Fortunatamente, al contrario di quanto accaduto in Ucraina, a Fukushima è stato rilasciato prevalentemente Cesio 137 che ha un tempo di decadimento di circa 30 anni, ragione per la quale, dopo tale periodo, la radioattività presente nella zona non rappresenterà più un pericolo per la salute. Il governo giapponese, subito dopo i fatti, ha definito un perimetro di sicurezza di 20 km di raggio attorno all’impianto nucleare e ha iniziato un programma di decontaminazione che si sarebbe sviluppato in tre fasi: nello stesso 2011 sono stati fermati tutti i reattori dell’impianto e,  per prevenire nuove emissioni di radioattività, si è provveduto a pompare acqua per raffreddare i noccioli. Dal 2013 ad oggi, e fino al 2023, si è proceduto e si procederà alla rimozione del combustibile nucleare ancora presente nei reattori  con l’ausilio di robot. A partire dal 2021 è prevista la rimozione dei detriti, la fase più lunga e delicata, che dovrebbe durare almeno altri 10 anni, probabilmente di più a causa dei ritardi legati alla pandemia di Covid-19.
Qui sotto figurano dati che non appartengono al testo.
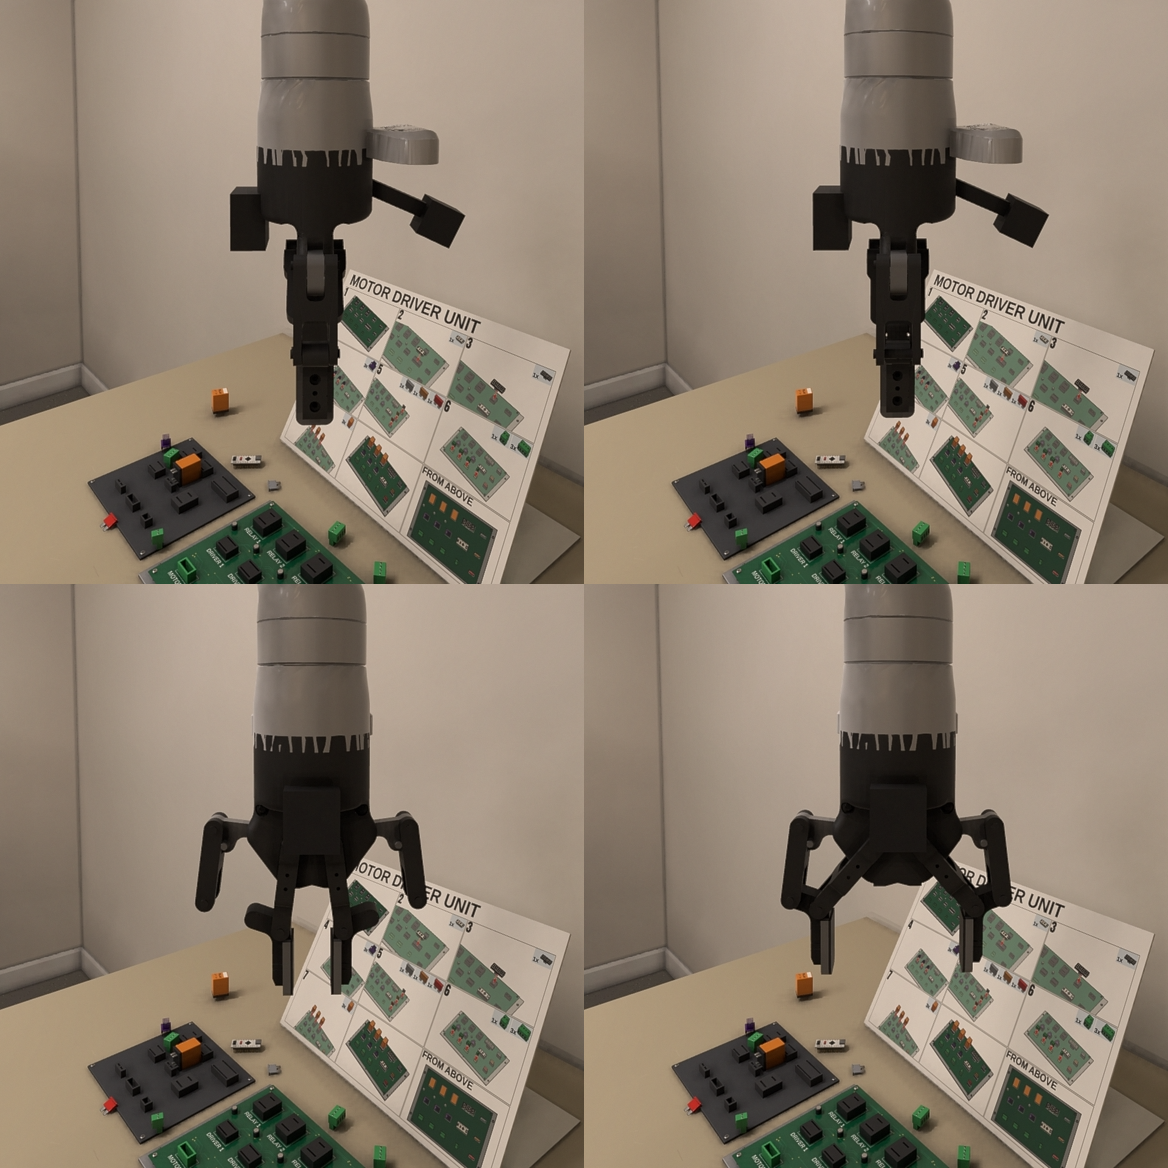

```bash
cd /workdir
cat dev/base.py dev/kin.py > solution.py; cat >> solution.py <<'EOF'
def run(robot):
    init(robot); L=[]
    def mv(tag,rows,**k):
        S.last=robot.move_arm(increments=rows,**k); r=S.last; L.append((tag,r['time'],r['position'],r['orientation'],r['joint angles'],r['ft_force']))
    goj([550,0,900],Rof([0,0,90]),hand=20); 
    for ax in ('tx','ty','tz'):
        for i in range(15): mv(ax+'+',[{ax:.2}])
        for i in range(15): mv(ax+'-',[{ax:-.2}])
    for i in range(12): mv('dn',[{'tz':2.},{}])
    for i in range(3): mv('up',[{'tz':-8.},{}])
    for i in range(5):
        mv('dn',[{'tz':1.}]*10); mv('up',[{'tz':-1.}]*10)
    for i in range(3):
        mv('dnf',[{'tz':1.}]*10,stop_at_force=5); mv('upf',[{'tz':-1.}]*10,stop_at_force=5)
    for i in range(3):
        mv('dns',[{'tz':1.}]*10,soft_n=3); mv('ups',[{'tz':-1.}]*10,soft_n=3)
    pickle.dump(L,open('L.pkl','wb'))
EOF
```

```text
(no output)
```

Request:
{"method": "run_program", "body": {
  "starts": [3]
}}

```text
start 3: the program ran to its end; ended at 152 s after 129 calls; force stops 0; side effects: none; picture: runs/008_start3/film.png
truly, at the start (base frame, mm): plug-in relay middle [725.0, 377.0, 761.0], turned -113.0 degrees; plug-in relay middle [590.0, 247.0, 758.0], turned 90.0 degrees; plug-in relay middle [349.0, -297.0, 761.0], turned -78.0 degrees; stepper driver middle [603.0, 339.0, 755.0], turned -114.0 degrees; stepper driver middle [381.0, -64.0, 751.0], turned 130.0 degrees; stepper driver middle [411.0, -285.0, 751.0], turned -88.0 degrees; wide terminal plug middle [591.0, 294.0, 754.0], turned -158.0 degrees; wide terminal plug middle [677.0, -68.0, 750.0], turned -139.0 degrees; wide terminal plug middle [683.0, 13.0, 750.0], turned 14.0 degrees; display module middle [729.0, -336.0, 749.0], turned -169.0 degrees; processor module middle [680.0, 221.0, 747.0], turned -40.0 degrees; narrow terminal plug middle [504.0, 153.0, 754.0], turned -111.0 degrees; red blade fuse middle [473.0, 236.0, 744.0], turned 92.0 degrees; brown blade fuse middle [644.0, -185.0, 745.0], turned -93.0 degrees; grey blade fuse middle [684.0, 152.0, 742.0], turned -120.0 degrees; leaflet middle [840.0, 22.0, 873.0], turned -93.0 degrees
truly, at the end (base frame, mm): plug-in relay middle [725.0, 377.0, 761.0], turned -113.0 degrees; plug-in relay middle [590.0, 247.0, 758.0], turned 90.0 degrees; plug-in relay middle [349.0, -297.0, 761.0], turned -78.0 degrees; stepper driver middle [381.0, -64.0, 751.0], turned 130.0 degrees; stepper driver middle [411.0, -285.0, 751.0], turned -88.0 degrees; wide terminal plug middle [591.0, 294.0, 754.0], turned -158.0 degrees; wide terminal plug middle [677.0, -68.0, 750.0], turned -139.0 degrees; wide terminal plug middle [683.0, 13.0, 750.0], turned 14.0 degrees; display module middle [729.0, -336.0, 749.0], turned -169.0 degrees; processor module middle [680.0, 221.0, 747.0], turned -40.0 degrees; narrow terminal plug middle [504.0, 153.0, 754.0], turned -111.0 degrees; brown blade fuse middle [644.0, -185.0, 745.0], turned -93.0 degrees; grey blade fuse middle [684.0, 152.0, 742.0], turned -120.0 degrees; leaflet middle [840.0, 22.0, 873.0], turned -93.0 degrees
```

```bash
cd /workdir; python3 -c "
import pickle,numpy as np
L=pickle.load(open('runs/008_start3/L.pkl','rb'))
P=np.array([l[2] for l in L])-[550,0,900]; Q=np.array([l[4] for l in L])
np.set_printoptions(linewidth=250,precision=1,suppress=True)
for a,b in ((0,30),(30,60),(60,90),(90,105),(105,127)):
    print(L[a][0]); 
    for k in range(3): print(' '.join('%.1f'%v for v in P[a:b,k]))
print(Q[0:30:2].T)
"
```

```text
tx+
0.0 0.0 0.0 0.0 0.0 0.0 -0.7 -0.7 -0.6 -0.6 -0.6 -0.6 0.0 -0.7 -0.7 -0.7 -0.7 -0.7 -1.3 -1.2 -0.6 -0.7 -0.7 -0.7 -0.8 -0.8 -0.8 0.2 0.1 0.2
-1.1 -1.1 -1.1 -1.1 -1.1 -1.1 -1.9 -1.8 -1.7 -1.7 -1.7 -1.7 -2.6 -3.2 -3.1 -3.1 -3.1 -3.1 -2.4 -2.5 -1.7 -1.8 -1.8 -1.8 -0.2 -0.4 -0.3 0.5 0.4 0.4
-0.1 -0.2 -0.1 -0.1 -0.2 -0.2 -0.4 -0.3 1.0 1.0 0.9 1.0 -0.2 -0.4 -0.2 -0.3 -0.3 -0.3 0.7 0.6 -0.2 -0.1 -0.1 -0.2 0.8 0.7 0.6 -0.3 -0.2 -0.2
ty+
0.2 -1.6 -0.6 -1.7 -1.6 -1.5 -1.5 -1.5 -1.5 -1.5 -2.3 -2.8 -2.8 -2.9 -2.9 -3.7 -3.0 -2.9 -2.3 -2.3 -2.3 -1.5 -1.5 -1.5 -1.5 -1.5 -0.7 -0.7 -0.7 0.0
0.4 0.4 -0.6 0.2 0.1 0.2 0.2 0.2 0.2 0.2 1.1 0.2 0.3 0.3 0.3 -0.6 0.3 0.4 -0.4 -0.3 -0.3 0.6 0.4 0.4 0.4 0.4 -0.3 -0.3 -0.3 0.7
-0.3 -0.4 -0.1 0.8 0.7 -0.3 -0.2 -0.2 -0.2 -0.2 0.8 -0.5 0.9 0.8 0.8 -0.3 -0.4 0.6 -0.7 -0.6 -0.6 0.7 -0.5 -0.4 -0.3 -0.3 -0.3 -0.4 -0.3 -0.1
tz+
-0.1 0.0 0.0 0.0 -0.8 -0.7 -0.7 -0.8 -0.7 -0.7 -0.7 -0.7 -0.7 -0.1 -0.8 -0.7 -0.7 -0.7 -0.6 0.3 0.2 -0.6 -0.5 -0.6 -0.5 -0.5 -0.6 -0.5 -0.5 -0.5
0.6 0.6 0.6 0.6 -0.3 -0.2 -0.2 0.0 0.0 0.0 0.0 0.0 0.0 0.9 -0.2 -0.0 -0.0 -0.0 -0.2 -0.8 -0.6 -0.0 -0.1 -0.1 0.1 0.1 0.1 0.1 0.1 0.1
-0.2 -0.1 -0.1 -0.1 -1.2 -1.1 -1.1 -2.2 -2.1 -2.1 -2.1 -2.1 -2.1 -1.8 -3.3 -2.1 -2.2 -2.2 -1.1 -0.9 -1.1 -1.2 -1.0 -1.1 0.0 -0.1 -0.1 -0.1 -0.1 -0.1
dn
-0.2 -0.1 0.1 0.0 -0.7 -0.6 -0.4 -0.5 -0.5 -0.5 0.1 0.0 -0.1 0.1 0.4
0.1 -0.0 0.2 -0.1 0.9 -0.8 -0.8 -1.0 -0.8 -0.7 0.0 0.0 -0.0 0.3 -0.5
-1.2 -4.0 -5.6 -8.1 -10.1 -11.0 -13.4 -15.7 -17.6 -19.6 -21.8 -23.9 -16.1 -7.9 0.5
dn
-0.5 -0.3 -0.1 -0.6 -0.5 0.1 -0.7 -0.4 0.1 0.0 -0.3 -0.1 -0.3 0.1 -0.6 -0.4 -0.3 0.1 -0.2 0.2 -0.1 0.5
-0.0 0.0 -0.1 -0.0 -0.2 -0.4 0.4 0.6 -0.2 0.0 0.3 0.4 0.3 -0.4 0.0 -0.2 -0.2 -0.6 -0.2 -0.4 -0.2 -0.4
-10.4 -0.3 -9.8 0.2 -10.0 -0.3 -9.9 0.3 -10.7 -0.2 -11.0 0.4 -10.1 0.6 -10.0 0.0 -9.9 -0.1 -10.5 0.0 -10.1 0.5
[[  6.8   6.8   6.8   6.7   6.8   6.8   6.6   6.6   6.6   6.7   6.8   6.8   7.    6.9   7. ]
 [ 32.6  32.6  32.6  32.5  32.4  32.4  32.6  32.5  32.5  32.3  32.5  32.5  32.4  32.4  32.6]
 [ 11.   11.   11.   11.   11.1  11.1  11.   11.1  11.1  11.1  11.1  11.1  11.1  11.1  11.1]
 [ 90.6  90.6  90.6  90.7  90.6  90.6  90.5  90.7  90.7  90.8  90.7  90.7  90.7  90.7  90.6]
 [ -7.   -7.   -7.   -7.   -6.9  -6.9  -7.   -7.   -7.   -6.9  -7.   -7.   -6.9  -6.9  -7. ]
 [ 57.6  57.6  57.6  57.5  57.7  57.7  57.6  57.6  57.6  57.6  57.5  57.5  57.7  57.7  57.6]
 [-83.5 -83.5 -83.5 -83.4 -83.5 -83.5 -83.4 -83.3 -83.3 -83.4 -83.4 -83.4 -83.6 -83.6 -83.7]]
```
Oltre però alla decontaminazione dell’impianto, il problema principale resta lo smaltimento della grande quantità di acqua usata per raffreddare i reattori la quale, conseguentemente, è diventata radioattiva. Questa viene assorbita da una pompa che elimina la maggior parte degli isotopi radioattivi eccetto il trizio, un isotopo radioattivo praticamente inerte che ha un tempo di decadimento relativamente breve; quest’acqua, ancora leggermente contaminata, viene poi conservata in cisterne. Peccato che i serbatoi di stoccaggio siano solo mille e saranno completamente pieni entro la fine del prossimo anno, quindi è necessario prevedere come smaltire questa enorme massa d’acqua. A tale proposito, il Governo ha proposto di disperderla nell’aria o nell’oceano, ma tale decisione ha incontrato ovviamente forti resistenze da parte delle comunità di pescatori ed agricoltori preoccupati per le conseguenze sull’ambiente. Quel che è certo è che siamo solo all’inizio del lungo processo di decontaminazione, rallentato oltre a tutto anche dalla pandemia e dai sismi che regolarmente colpiscono il Giappone, ma lentamente si sta tornando alla normalità rientrando nelle zone fino ad ora inaccessibili.